In May 1522 another war broke out between England and France. Henry VIII, whose grasp of international politics seems to have been unrealistic at the best of times, began to see the looming conflict between Francis and the Emperor Charles V as an opportunity to revive the Anglo-French kingdom of his predecessor Henry V. He would reign over north-western France, including Paris, and be crowned at St Denis, while the emperor as Duke of Burgundy could rule the north-east. The Duke of Bourbon, who had recently rebelled against Francis, would graciously be allowed to have the country’s central provinces.

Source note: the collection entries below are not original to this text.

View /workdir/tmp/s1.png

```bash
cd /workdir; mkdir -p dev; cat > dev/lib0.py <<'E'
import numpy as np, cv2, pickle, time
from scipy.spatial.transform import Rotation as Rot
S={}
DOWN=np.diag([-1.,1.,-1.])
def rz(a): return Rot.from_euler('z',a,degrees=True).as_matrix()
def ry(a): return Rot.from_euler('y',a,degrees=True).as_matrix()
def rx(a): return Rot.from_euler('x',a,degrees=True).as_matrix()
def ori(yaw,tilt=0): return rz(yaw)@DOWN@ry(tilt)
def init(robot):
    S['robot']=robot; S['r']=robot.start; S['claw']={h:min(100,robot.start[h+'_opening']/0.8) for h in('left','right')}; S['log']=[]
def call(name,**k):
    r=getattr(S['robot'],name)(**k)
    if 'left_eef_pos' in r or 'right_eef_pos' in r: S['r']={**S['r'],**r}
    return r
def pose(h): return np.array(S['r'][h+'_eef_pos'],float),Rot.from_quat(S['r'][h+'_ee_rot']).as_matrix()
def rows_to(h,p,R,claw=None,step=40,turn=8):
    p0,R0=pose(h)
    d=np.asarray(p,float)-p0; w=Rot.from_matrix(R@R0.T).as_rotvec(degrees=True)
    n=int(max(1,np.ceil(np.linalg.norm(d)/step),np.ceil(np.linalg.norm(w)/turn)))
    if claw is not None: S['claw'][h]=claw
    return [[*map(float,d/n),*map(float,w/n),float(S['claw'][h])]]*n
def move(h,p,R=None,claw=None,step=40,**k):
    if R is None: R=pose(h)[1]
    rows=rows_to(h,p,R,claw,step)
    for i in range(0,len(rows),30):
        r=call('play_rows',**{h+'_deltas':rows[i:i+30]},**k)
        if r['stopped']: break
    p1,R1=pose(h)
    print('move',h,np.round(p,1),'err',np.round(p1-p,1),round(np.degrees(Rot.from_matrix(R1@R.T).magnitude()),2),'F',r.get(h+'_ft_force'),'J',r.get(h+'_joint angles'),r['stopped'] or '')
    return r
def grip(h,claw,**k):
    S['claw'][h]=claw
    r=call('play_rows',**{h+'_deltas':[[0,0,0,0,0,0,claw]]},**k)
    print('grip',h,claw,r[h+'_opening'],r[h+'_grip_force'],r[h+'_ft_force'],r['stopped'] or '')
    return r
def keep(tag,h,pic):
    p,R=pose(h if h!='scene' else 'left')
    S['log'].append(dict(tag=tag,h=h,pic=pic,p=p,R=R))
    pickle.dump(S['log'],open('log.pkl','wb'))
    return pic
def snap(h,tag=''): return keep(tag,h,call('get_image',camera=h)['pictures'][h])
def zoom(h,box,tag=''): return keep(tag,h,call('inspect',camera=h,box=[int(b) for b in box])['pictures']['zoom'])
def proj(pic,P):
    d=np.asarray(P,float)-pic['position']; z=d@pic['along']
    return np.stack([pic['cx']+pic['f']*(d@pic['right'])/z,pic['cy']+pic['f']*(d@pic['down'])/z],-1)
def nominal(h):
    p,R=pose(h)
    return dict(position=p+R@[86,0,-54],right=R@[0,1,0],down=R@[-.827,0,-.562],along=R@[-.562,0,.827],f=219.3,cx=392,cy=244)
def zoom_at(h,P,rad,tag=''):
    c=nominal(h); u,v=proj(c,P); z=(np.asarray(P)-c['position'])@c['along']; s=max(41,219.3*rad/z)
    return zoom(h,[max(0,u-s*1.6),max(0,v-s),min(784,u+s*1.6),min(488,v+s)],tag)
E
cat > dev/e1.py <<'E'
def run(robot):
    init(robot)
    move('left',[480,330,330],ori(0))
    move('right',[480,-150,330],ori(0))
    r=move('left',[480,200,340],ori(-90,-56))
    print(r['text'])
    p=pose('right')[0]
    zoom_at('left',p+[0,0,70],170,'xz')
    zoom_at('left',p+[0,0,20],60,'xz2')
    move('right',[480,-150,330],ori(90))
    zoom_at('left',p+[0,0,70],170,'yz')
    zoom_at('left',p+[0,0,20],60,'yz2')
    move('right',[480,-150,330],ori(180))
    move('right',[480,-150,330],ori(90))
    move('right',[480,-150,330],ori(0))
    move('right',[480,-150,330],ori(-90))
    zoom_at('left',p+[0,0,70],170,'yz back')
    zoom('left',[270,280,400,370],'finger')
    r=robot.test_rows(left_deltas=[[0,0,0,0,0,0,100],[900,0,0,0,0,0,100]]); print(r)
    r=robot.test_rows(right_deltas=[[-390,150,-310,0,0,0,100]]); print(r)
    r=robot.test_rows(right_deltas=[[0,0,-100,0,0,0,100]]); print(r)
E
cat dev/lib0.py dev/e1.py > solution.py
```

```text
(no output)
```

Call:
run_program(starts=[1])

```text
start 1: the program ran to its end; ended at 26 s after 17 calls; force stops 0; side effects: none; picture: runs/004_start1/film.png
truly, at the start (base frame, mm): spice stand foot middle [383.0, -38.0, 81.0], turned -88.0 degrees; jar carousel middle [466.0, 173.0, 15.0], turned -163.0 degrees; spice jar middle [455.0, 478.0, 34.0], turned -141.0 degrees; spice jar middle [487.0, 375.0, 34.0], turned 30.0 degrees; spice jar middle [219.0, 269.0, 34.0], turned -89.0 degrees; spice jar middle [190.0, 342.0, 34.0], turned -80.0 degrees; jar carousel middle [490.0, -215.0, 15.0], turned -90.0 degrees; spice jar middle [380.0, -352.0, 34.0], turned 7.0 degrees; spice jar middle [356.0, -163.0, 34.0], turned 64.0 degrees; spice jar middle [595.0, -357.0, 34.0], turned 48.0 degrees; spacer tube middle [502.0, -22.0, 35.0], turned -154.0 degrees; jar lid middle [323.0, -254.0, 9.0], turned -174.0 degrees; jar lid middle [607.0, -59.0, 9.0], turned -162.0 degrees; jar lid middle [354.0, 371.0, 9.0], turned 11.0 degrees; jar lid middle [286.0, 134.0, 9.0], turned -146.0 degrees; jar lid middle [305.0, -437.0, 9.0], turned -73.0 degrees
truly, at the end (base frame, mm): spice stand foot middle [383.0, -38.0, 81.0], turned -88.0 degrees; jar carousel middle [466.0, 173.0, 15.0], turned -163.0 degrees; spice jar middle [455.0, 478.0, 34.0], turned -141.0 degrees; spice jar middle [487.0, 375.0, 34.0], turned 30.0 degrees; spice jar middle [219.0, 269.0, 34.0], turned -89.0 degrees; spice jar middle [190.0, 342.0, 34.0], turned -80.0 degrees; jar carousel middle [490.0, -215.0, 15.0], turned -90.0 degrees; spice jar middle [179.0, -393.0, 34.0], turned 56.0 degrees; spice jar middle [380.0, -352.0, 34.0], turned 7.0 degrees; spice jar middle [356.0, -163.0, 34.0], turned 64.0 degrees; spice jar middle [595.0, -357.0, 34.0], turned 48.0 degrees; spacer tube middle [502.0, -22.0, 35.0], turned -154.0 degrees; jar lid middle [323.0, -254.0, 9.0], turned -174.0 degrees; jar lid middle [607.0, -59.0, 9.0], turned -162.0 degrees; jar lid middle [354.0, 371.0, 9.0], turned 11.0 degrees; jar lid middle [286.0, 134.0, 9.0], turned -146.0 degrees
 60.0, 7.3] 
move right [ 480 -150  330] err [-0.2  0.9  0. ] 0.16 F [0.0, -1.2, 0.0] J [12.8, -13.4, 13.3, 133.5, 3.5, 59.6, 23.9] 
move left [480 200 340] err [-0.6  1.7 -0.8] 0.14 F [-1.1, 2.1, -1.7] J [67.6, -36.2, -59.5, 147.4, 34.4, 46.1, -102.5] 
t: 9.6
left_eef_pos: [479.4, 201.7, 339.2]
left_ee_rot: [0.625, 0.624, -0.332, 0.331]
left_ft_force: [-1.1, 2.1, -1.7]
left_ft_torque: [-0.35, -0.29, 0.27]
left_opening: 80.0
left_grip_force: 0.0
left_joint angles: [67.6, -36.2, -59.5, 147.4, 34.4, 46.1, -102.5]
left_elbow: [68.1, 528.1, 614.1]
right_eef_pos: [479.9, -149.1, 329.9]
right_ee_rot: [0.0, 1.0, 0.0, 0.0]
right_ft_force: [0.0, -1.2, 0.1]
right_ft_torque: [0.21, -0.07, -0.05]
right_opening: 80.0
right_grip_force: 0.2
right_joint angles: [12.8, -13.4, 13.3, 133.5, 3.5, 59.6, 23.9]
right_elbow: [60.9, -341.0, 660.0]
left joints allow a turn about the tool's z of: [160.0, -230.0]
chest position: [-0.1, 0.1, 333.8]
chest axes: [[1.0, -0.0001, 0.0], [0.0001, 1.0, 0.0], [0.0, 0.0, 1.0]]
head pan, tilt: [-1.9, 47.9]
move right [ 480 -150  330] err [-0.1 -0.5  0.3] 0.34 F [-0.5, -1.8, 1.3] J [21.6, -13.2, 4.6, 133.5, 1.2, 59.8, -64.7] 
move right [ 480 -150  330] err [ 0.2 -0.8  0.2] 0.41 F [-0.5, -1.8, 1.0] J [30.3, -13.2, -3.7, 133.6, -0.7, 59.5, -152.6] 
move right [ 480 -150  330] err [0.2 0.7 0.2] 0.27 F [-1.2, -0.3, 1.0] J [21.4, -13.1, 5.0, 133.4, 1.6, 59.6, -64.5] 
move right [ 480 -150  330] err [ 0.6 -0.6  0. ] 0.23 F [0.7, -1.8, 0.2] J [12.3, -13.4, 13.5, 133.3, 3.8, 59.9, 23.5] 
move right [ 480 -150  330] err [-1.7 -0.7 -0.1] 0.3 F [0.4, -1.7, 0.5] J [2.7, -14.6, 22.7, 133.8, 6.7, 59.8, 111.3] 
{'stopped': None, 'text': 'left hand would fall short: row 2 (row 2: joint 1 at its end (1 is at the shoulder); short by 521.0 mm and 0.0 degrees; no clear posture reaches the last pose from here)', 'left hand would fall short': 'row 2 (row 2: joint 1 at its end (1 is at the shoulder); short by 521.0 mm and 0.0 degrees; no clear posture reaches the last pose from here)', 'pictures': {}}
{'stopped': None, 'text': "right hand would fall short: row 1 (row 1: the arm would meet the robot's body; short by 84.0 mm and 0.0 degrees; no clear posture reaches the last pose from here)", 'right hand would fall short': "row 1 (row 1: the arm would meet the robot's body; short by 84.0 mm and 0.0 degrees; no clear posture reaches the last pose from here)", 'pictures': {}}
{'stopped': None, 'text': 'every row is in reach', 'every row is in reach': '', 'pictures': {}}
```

Understandably, this made the French king take Richard de la Pole even more seriously, and once again a Yorkist invasion of England became a distinct possibility.

The situation was complicated, however, by a civil war in Scandinavia from where help for the White Rose might otherwise have been expected. Christian II of Denmark was being challenged for the Danish throne by his uncle, Duke Frederick of Holstein-Gottorp. Richard kept in touch with both sides until Frederick overthrew Christian in 1522. His success boded well for Yorkism, as the new King of Denmark was convinced that the White Rose would triumph over the Tudor.

At the end of 1522 two White Rose agents were caught in England, busily trying to recruit troops for their leader by offering higher wages than those paid by King Henry. They had already enlisted over a hundred men.
6
At the start of 1523
the authorities arrested another agent, Simon Jones from Monmouth. No doubt under torture, Simon admitted that since spring the previous year he had been in England working for the ‘Roose’, who had instructed him to sound out Lord Stafford, Buckingham’s son, and the Earl of Derby. Stafford had just seen his father beheaded and his inheritance confiscated, while Derby had received slightingly few favours from the Tudor regime, but there was no evidence that Jones had managed to contact either of them.
7

During the next two years, stories that a new English civil war was about to break out circulated all over Europe. In May 1523 Charles V was told that a bishop had been sent to the Tower for involvement in a Yorkist plot; ‘a hundred thousand pounds’ found in his possession were intended to finance a rising. While there was no truth in the tale, it indicates that at the very least a handful of reasonably well-informed people were expecting a Yorkist revolt.
8
There were also unfounded reports that the Duke of Albany was going to invade over the Scottish Border.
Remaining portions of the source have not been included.